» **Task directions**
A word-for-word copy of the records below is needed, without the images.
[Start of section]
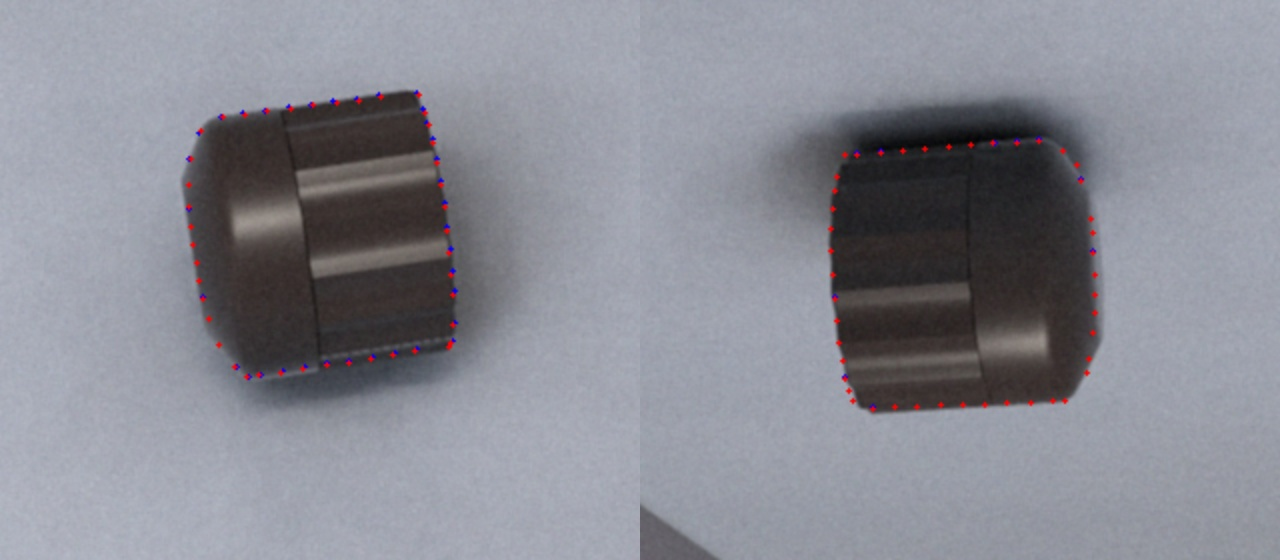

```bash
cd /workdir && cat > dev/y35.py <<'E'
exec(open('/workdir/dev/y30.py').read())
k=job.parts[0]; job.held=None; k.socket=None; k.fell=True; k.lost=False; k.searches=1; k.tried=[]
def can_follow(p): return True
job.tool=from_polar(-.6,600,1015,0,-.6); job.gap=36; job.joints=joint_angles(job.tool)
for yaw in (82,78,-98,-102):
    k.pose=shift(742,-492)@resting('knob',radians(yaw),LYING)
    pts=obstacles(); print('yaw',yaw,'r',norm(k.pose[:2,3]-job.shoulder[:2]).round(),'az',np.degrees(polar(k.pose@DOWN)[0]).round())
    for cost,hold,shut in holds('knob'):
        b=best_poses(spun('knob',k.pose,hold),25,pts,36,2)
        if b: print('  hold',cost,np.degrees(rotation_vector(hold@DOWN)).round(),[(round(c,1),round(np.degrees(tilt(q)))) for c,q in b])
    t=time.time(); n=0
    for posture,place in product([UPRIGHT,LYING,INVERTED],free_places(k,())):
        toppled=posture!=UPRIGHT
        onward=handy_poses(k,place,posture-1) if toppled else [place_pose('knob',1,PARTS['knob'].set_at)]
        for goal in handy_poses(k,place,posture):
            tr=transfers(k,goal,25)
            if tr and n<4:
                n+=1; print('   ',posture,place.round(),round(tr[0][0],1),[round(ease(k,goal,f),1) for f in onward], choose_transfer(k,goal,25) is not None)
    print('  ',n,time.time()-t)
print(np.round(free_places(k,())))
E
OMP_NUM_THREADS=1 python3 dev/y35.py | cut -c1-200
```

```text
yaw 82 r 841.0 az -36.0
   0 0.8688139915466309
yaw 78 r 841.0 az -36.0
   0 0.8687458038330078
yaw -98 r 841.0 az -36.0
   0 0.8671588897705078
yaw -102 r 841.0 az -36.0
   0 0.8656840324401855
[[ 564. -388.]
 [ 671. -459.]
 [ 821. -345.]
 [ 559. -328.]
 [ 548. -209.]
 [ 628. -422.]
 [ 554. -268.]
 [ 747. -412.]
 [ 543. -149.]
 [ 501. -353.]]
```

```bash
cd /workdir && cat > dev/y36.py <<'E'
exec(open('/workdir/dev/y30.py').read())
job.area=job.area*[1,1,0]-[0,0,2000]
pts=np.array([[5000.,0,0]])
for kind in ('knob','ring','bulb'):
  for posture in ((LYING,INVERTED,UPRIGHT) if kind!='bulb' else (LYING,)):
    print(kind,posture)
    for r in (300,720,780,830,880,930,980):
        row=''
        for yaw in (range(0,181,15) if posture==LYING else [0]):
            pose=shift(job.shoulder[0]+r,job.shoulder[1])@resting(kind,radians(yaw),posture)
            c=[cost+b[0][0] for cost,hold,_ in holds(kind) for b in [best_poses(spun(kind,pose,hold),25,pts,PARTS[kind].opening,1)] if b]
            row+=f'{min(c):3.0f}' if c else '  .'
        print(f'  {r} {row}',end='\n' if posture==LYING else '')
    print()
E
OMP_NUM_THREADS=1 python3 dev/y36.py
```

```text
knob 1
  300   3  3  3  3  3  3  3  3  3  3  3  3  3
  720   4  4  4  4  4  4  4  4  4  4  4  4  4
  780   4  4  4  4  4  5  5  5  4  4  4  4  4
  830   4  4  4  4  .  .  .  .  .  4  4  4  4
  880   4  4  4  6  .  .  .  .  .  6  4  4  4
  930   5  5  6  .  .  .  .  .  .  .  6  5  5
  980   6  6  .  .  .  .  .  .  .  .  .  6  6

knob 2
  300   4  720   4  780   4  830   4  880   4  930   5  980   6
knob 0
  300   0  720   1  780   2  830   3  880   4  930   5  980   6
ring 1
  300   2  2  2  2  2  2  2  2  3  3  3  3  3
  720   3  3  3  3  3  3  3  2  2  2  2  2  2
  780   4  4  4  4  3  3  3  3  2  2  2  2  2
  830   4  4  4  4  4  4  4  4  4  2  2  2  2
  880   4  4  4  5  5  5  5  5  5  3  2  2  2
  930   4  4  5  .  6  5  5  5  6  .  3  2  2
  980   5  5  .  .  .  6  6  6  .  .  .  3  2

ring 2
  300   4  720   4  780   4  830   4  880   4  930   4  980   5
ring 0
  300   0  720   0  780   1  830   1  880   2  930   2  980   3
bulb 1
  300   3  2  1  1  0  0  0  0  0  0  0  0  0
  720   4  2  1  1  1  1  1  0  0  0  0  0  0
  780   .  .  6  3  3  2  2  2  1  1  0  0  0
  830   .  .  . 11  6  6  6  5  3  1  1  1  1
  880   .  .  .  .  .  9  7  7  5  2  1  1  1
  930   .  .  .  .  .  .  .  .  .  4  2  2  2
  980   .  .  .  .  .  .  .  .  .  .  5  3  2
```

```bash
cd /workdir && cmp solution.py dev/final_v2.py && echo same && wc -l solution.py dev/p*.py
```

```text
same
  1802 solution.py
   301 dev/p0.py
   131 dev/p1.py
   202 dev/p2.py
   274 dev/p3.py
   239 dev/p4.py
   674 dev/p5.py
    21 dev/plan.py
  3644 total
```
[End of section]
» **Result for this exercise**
```bash
cd /workdir && cat > dev/y35.py <<'E'
exec(open('/workdir/dev/y30.py').read())
k=job.parts[0]; job.held=None; k.socket=None; k.fell=True; k.lost=False; k.searches=1; k.tried=[]
def can_follow(p): return True
job.tool=from_polar(-.6,600,1015,0,-.6); job.gap=36; job.joints=joint_angles(job.tool)
for yaw in (82,78,-98,-102):
    k.pose=shift(742,-492)@resting('knob',radians(yaw),LYING)
    pts=obstacles(); print('yaw',yaw,'r',norm(k.pose[:2,3]-job.shoulder[:2]).round(),'az',np.degrees(polar(k.pose@DOWN)[0]).round())
    for cost,hold,shut in holds('knob'):
        b=best_poses(spun('knob',k.pose,hold),25,pts,36,2)
        if b: print('  hold',cost,np.degrees(rotation_vector(hold@DOWN)).round(),[(round(c,1),round(np.degrees(tilt(q)))) for c,q in b])
    t=time.time(); n=0
    for posture,place in product([UPRIGHT,LYING,INVERTED],free_places(k,())):
        toppled=posture!=UPRIGHT
        onward=handy_poses(k,place,posture-1) if toppled else [place_pose('knob',1,PARTS['knob'].set_at)]
        for goal in handy_poses(k,place,posture):
            tr=transfers(k,goal,25)
            if tr and n<4:
                n+=1; print('   ',posture,place.round(),round(tr[0][0],1),[round(ease(k,goal,f),1) for f in onward], choose_transfer(k,goal,25) is not None)
    print('  ',n,time.time()-t)
print(np.round(free_places(k,())))
E
OMP_NUM_THREADS=1 python3 dev/y35.py | cut -c1-200
```

```text
yaw 82 r 841.0 az -36.0
   0 0.8688139915466309
yaw 78 r 841.0 az -36.0
   0 0.8687458038330078
yaw -98 r 841.0 az -36.0
   0 0.8671588897705078
yaw -102 r 841.0 az -36.0
   0 0.8656840324401855
[[ 564. -388.]
 [ 671. -459.]
 [ 821. -345.]
 [ 559. -328.]
 [ 548. -209.]
 [ 628. -422.]
 [ 554. -268.]
 [ 747. -412.]
 [ 543. -149.]
 [ 501. -353.]]
```

```bash
cd /workdir && cat > dev/y36.py <<'E'
exec(open('/workdir/dev/y30.py').read())
job.area=job.area*[1,1,0]-[0,0,2000]
pts=np.array([[5000.,0,0]])
for kind in ('knob','ring','bulb'):
  for posture in ((LYING,INVERTED,UPRIGHT) if kind!='bulb' else (LYING,)):
    print(kind,posture)
    for r in (300,720,780,830,880,930,980):
        row=''
        for yaw in (range(0,181,15) if posture==LYING else [0]):
            pose=shift(job.shoulder[0]+r,job.shoulder[1])@resting(kind,radians(yaw),posture)
            c=[cost+b[0][0] for cost,hold,_ in holds(kind) for b in [best_poses(spun(kind,pose,hold),25,pts,PARTS[kind].opening,1)] if b]
            row+=f'{min(c):3.0f}' if c else '  .'
        print(f'  {r} {row}',end='\n' if posture==LYING else '')
    print()
E
OMP_NUM_THREADS=1 python3 dev/y36.py
```

```text
knob 1
  300   3  3  3  3  3  3  3  3  3  3  3  3  3
  720   4  4  4  4  4  4  4  4  4  4  4  4  4
  780   4  4  4  4  4  5  5  5  4  4  4  4  4
  830   4  4  4  4  .  .  .  .  .  4  4  4  4
  880   4  4  4  6  .  .  .  .  .  6  4  4  4
  930   5  5  6  .  .  .  .  .  .  .  6  5  5
  980   6  6  .  .  .  .  .  .  .  .  .  6  6

knob 2
  300   4  720   4  780   4  830   4  880   4  930   5  980   6
knob 0
  300   0  720   1  780   2  830   3  880   4  930   5  980   6
ring 1
  300   2  2  2  2  2  2  2  2  3  3  3  3  3
  720   3  3  3  3  3  3  3  2  2  2  2  2  2
  780   4  4  4  4  3  3  3  3  2  2  2  2  2
  830   4  4  4  4  4  4  4  4  4  2  2  2  2
  880   4  4  4  5  5  5  5  5  5  3  2  2  2
  930   4  4  5  .  6  5  5  5  6  .  3  2  2
  980   5  5  .  .  .  6  6  6  .  .  .  3  2

ring 2
  300   4  720   4  780   4  830   4  880   4  930   4  980   5
ring 0
  300   0  720   0  780   1  830   1  880   2  930   2  980   3
bulb 1
  300   3  2  1  1  0  0  0  0  0  0  0  0  0
  720   4  2  1  1  1  1  1  0  0  0  0  0  0
  780   .  .  6  3  3  2  2  2  1  1  0  0  0
  830   .  .  . 11  6  6  6  5  3  1  1  1  1
  880   .  .  .  .  .  9  7  7  5  2  1  1  1
  930   .  .  .  .  .  .  .  .  .  4  2  2  2
  980   .  .  .  .  .  .  .  .  .  .  5  3  2
```

```bash
cd /workdir && cmp solution.py dev/final_v2.py && echo same && wc -l solution.py dev/p*.py
```

```text
same
  1802 solution.py
   301 dev/p0.py
   131 dev/p1.py
   202 dev/p2.py
   274 dev/p3.py
   239 dev/p4.py
   674 dev/p5.py
    21 dev/plan.py
  3644 total
```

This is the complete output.